Back in April of 2022 the City of Albuquerque (thankfully) ended its absurd and ecologically-harmful plastic bag mandate. Now, Democrats in the New Mexico Legislature are pushing legislation (SB 243) that would impose a statewide plastic bag ban. The bill heads to Senate Tax Business and Transportation Committee.
There is simply no justification for such onerous regulation. Even National Public Radio covered the issue in 2019 asking, “Are plastic bag bans garbage?” As NPR noted (of a bag ban study):
Bag bans did what they were supposed to: People in the cities with the bans used fewer plastic bags, which led to about 40 million fewer pounds of plastic trash per year. But people who used to reuse their shopping bags for other purposes, like picking up dog poop or lining trash bins, still needed bags. “What I found was that sales of garbage bags actually skyrocketed after plastic grocery bags were banned,” she says. This was particularly the case for small, 4-gallon bags, which saw a 120 percent increase in sales after bans went into effect.
Something must be done to eliminate the abundance of single use plastic bags strewn along paved roads throughout NewMexico. Bags are hanging from shrubs and vegetation, flapping in the wind until they finally break up into thousands of small pieces of plastic, contributing to the micro plastics problem. If the ban is not the right option, then state officials need to work together to find an acceptable solution.
I’m very much against litter and have driven New Mexico’s highways and byways as much as anyone. I can tell you from that experience that if we banned everything that was littered we wouldn’t have much left. I too wish people were more responsible and find litter abhorrent. A ban on one particular material is not going to solve or even put a dent in our litter problem.
Paul,
You say you find litter abhorrent, but you proposing to do nothing to control it – that’s pretty lame! As I walk around my neighborhood in RR on a daily basis I see plastic grocery bags, liquor bottles, and fast food wrappers (in no particular order of abundance). It seems to me we need to start somewhere in reducing litter and plastic grocery bags would be the easiest thing to go for first then go after the next thing – one bite at a time.
What is your real issue with this? Man up and do the right thing.
I hate to break it to you but there are problems that government has limited ability to solve. Perhaps some anti-littering ad campaigns would help? To be clear, littering is far less of a problem than it was in the 70s an 80s. It is STILL a problem in a lot of poorer countries that I’ve been to.

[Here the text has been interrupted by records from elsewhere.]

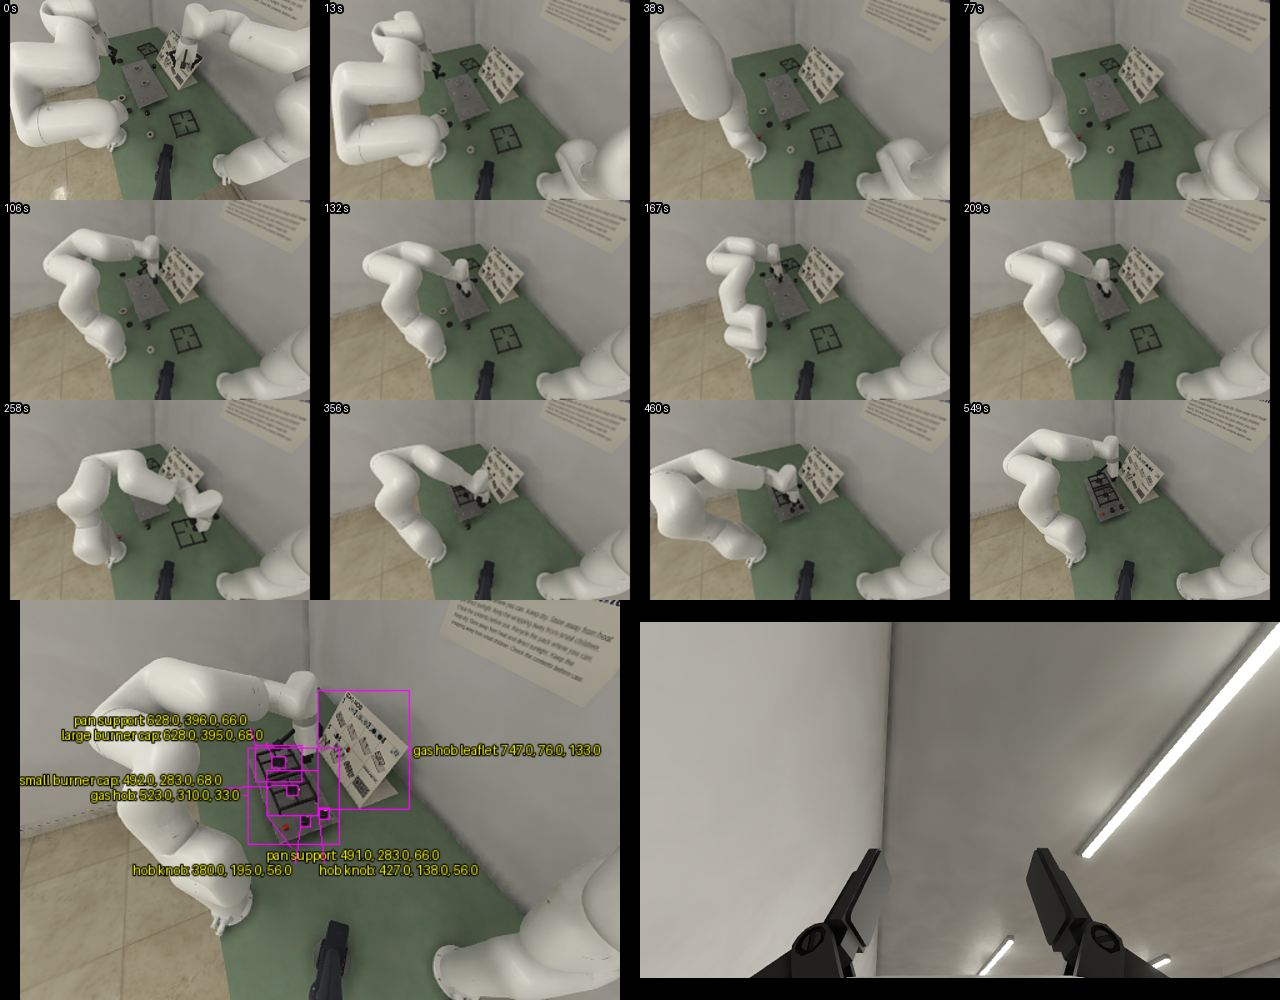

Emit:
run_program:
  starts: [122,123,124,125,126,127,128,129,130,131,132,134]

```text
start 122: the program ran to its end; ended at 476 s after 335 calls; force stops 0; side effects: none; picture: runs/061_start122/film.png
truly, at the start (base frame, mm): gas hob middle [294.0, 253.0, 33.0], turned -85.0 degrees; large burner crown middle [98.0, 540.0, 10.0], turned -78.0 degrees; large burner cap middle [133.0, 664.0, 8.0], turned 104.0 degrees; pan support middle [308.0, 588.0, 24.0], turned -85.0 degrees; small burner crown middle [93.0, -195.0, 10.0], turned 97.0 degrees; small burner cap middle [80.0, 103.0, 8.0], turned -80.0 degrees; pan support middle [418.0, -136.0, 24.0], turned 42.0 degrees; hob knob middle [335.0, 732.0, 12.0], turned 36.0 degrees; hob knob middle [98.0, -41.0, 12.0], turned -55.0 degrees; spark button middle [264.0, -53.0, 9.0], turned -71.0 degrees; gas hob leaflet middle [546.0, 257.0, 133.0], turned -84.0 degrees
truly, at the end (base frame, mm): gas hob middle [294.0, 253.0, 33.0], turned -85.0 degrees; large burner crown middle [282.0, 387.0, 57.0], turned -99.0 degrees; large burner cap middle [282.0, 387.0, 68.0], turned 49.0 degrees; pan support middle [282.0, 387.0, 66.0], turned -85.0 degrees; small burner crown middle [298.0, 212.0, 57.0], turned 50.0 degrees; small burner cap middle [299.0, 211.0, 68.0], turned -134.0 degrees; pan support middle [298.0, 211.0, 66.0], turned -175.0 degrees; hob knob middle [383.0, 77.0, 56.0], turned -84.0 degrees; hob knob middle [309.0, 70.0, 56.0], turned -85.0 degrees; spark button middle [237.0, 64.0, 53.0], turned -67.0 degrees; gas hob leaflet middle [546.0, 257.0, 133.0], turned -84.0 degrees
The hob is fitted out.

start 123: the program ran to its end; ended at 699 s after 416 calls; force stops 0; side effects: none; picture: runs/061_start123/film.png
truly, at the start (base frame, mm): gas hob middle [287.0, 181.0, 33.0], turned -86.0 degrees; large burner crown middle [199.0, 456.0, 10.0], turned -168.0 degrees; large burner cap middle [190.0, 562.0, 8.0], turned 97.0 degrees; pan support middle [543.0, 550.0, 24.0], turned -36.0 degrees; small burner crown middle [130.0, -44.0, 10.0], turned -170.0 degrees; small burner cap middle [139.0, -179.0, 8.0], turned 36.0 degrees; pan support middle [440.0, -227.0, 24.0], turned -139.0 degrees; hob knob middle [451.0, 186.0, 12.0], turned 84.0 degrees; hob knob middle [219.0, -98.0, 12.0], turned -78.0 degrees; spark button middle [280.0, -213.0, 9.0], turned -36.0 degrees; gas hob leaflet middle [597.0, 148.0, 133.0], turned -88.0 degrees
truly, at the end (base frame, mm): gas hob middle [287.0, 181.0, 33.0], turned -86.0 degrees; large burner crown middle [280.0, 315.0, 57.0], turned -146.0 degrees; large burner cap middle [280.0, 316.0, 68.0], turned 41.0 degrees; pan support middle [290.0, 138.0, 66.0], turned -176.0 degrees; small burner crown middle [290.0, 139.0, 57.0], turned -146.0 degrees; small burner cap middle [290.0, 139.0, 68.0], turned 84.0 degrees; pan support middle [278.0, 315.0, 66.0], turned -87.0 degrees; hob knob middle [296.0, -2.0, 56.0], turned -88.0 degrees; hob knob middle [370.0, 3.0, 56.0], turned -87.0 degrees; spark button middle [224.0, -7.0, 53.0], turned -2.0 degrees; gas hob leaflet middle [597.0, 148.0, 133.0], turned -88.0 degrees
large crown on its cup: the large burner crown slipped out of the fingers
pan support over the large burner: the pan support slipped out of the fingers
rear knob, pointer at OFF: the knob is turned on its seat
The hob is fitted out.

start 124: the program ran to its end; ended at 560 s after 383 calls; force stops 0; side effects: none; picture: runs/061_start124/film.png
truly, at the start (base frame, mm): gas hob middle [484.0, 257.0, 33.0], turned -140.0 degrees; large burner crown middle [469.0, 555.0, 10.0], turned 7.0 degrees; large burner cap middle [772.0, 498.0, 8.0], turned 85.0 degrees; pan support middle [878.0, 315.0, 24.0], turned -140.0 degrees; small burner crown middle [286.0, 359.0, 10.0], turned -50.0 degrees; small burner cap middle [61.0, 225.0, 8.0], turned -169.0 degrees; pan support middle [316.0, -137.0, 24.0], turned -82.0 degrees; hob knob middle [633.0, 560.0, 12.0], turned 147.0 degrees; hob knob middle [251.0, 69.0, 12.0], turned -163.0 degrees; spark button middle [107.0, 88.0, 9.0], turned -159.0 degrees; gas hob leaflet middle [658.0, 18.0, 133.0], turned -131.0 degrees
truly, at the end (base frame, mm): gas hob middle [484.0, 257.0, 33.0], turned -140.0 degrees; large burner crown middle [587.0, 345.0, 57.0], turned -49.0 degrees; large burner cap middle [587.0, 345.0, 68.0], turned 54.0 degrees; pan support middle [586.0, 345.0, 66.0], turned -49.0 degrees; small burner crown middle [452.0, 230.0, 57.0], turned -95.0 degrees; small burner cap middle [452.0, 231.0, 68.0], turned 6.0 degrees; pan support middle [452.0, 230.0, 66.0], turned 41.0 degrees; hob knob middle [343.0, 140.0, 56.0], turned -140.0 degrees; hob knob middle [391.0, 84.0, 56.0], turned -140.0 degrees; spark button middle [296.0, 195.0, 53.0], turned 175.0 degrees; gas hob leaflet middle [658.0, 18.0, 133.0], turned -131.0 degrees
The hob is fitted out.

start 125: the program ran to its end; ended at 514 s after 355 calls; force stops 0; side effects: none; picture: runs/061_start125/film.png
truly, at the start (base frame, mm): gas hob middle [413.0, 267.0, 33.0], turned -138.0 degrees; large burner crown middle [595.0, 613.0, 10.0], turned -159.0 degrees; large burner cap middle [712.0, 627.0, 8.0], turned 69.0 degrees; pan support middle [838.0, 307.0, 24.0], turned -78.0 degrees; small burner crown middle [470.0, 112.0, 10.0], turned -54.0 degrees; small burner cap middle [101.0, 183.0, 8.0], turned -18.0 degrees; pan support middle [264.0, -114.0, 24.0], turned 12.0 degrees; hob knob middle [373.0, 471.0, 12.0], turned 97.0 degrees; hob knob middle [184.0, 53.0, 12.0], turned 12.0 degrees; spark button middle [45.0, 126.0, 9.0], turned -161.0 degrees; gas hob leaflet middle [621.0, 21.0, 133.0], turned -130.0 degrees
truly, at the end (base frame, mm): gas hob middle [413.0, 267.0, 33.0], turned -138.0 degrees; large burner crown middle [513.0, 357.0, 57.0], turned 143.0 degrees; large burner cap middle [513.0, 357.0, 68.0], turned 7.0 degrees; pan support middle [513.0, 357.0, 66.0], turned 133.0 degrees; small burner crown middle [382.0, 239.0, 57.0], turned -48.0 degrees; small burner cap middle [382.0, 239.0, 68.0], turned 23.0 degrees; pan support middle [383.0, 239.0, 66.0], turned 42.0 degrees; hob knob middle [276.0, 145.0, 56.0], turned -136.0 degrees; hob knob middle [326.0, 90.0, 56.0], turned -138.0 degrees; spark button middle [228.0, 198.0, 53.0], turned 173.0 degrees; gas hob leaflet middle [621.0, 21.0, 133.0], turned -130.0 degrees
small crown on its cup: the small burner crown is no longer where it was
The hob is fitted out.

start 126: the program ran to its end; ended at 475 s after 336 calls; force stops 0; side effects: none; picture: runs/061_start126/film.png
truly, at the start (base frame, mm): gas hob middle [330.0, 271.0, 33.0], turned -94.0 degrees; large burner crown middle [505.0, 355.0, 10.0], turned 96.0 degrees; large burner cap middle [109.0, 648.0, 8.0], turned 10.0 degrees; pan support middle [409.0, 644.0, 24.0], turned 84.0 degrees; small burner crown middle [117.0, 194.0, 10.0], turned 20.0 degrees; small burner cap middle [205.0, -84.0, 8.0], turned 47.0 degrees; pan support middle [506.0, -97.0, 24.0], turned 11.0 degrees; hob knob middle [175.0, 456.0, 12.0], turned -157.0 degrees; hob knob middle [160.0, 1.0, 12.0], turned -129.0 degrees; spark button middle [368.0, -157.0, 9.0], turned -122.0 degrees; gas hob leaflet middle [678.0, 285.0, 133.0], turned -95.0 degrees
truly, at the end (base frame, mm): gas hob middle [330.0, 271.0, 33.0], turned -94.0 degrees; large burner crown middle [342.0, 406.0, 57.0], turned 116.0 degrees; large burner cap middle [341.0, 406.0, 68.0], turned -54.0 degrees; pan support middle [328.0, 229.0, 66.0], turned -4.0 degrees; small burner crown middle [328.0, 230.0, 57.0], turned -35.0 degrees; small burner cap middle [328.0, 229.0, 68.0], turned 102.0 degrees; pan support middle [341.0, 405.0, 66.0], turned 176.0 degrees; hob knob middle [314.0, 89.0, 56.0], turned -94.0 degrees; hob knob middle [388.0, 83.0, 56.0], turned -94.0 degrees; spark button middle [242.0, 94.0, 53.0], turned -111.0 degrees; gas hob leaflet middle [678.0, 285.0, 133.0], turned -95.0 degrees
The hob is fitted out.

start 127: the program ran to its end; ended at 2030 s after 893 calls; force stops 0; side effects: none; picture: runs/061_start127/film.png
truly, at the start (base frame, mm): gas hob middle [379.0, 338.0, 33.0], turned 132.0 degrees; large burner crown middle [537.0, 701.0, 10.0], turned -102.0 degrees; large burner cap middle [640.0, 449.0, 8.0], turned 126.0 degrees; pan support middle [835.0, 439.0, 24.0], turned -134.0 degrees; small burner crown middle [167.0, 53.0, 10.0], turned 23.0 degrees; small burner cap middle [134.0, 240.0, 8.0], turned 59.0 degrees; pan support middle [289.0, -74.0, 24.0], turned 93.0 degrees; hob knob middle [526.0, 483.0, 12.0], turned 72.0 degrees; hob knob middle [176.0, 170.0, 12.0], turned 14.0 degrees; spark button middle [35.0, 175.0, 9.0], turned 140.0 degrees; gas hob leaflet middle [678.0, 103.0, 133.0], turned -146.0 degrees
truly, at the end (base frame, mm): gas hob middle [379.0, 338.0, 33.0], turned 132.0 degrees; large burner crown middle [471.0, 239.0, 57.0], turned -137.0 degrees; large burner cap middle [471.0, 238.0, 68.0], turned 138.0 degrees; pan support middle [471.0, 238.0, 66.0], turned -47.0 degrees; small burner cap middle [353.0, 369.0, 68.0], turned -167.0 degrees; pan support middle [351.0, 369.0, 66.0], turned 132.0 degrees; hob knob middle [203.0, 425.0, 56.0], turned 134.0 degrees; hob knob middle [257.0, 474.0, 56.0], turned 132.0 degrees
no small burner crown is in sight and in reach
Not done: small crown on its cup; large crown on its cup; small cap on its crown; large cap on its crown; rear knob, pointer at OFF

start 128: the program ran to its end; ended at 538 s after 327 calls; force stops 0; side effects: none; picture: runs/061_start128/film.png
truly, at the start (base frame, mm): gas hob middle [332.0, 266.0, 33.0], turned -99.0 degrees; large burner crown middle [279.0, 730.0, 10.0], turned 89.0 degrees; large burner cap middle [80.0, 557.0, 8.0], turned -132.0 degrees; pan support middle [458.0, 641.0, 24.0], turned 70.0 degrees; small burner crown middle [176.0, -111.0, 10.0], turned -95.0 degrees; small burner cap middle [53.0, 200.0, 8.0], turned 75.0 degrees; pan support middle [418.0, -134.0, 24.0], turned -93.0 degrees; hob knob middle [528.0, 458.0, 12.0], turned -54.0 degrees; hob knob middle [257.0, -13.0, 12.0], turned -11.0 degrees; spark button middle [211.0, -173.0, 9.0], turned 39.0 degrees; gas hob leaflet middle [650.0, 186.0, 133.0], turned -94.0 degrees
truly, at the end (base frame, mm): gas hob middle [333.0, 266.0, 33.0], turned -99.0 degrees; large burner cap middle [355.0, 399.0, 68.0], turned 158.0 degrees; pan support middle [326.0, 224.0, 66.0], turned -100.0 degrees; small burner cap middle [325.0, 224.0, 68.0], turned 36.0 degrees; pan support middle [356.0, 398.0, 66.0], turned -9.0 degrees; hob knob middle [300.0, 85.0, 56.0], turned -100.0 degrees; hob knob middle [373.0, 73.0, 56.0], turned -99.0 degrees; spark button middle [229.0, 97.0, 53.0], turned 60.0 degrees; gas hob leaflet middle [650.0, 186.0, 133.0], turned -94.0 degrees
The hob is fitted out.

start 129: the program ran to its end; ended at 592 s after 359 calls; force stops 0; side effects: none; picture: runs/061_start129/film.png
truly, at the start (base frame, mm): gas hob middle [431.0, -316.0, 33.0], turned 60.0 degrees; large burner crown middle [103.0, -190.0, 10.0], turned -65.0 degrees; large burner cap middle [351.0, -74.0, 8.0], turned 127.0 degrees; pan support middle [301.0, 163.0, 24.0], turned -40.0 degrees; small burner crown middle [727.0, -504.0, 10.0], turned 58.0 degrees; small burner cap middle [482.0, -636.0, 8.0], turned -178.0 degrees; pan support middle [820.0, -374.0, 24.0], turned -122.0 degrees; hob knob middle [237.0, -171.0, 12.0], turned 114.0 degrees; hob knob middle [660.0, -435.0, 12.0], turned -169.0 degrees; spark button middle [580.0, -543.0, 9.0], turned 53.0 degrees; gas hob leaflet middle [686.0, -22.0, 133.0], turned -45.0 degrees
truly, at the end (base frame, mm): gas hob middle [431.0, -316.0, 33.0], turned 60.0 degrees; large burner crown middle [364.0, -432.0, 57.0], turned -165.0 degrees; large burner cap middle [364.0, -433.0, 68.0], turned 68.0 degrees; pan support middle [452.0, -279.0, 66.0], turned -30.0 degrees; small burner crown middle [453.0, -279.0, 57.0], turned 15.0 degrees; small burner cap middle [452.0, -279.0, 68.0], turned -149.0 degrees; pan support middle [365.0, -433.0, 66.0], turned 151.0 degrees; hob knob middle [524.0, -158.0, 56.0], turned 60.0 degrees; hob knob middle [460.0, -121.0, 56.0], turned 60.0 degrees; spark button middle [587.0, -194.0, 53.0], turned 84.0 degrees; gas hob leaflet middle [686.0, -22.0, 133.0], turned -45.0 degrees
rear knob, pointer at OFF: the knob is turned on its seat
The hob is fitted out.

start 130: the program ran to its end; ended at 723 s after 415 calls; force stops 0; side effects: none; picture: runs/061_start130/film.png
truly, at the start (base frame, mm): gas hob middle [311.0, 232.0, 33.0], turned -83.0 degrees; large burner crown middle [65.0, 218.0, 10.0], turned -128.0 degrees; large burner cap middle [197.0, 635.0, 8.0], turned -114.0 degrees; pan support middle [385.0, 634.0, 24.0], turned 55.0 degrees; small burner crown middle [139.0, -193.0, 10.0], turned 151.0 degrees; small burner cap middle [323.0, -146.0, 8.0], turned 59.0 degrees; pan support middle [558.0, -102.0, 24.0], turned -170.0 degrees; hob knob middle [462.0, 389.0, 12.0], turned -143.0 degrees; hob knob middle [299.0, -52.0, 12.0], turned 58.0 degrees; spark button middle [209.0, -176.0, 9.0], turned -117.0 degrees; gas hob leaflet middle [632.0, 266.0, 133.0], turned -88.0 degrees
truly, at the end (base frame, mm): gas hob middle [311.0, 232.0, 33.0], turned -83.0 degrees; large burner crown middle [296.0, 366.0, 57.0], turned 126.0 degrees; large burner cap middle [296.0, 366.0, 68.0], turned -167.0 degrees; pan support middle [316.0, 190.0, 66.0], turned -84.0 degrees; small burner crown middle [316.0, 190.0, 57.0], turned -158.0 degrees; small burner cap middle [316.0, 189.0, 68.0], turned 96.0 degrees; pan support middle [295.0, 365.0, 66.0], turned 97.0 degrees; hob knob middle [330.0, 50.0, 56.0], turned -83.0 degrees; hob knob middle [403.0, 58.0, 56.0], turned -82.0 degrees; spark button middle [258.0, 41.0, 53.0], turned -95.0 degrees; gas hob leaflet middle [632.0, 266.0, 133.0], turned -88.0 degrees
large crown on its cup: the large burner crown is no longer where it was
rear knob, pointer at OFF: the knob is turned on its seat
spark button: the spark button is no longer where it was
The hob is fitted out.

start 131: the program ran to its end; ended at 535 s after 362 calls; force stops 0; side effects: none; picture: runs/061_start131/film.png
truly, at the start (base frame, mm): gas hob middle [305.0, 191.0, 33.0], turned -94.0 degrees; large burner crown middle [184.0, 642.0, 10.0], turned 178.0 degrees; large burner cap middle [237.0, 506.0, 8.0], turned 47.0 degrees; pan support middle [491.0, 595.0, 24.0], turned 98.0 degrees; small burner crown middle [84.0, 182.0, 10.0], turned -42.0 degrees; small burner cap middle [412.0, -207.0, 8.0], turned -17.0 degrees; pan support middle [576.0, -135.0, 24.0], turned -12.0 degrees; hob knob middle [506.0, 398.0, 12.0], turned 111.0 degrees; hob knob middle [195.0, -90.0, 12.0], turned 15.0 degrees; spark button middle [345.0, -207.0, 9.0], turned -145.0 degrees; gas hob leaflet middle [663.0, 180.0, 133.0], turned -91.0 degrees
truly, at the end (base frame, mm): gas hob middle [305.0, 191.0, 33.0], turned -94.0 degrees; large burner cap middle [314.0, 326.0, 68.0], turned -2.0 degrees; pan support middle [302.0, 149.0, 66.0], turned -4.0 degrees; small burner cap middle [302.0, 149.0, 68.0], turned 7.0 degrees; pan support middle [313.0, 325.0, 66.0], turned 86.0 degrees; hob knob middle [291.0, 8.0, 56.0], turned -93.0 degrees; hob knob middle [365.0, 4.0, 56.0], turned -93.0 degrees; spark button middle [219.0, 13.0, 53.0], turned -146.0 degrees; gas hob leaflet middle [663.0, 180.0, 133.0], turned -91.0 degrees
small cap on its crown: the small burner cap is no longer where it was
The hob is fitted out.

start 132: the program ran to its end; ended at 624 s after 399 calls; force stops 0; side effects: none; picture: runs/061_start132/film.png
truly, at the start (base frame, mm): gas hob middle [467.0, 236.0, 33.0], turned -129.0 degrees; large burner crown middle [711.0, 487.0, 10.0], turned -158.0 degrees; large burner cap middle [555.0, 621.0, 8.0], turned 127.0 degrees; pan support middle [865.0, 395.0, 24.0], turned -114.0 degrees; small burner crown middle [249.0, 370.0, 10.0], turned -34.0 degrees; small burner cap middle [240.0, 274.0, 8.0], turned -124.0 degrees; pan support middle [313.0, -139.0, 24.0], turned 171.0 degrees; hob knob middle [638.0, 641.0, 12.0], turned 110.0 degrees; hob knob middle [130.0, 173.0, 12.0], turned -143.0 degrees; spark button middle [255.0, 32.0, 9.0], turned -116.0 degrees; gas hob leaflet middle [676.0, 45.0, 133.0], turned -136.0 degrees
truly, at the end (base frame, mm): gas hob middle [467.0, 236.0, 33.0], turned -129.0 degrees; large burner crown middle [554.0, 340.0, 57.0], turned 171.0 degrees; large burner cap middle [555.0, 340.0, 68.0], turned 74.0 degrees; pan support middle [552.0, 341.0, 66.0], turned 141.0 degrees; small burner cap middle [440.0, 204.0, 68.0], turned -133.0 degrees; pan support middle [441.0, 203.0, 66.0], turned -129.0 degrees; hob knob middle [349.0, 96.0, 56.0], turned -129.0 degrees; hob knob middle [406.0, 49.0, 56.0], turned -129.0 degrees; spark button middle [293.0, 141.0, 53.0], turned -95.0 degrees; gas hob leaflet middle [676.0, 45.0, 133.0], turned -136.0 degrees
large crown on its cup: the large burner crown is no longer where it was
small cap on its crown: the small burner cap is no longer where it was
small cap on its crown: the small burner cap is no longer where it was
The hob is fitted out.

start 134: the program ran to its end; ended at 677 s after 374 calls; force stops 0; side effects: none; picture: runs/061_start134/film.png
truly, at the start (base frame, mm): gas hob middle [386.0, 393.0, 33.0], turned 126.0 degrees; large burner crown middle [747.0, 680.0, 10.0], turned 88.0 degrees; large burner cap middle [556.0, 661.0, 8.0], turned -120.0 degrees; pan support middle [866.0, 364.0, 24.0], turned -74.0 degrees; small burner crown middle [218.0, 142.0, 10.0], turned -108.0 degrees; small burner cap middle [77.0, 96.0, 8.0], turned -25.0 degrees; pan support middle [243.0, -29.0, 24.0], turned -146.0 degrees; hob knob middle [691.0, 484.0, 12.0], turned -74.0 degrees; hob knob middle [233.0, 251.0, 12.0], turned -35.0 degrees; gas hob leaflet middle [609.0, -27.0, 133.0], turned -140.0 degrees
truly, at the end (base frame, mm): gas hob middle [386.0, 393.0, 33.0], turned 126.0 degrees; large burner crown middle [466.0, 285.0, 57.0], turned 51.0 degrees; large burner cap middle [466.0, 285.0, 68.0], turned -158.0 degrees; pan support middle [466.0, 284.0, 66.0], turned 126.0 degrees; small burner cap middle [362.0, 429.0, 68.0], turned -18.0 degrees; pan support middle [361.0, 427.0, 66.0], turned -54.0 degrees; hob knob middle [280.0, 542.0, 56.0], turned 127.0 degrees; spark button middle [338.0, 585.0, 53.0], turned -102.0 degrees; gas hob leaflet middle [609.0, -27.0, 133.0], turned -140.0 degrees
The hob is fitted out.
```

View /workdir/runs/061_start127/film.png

Government isn’t going to solve a problem that results from people’s parents not raising them right.
Maybe if people in New Mexico were more respectful of their environment……
The bags aren’t the problem. The people are.
I and a lot of people use these bags for multiple jobs around the house. If I didn’t have them I would have to buy something else to help me. I use them to catch peeling from potatoes, cleaning after my dogs, as can liners for my small trash cans, in my car to catch trash, etc. Then they go into the trash bin.
The problem is not specifically plastic bags, it’s litter in general. NM has a cultural litter problem as compared to other states. I drive I-25 from Valencia County to ABQ and several months ago there was a targeted litter cleanup along the freeway down to at least Belen where I exit, and I’ll be generous here when I say within 2 weeks it could not be determined it ever occurred, and it wasn’t Walmart bags along the road. Each week when I put out my rollout cart I police the road in front of my property and it’s typically–each week–beer cans, liquor bottles, McDonald’s bags, etc. Rare do I have the luck of a plastic bag to contain all the other litter I pick up. Every week I have to pick up something! This County, this State, is a dump. Look, we all roll out our carts full of trash each week and what is in my cart is none of anyone’s business. If someone’s cart has this but not that, then good for them, but don’t have government yet again attempt to control some aspect of my life because there’s guilt about what’s other people’s roll out cart.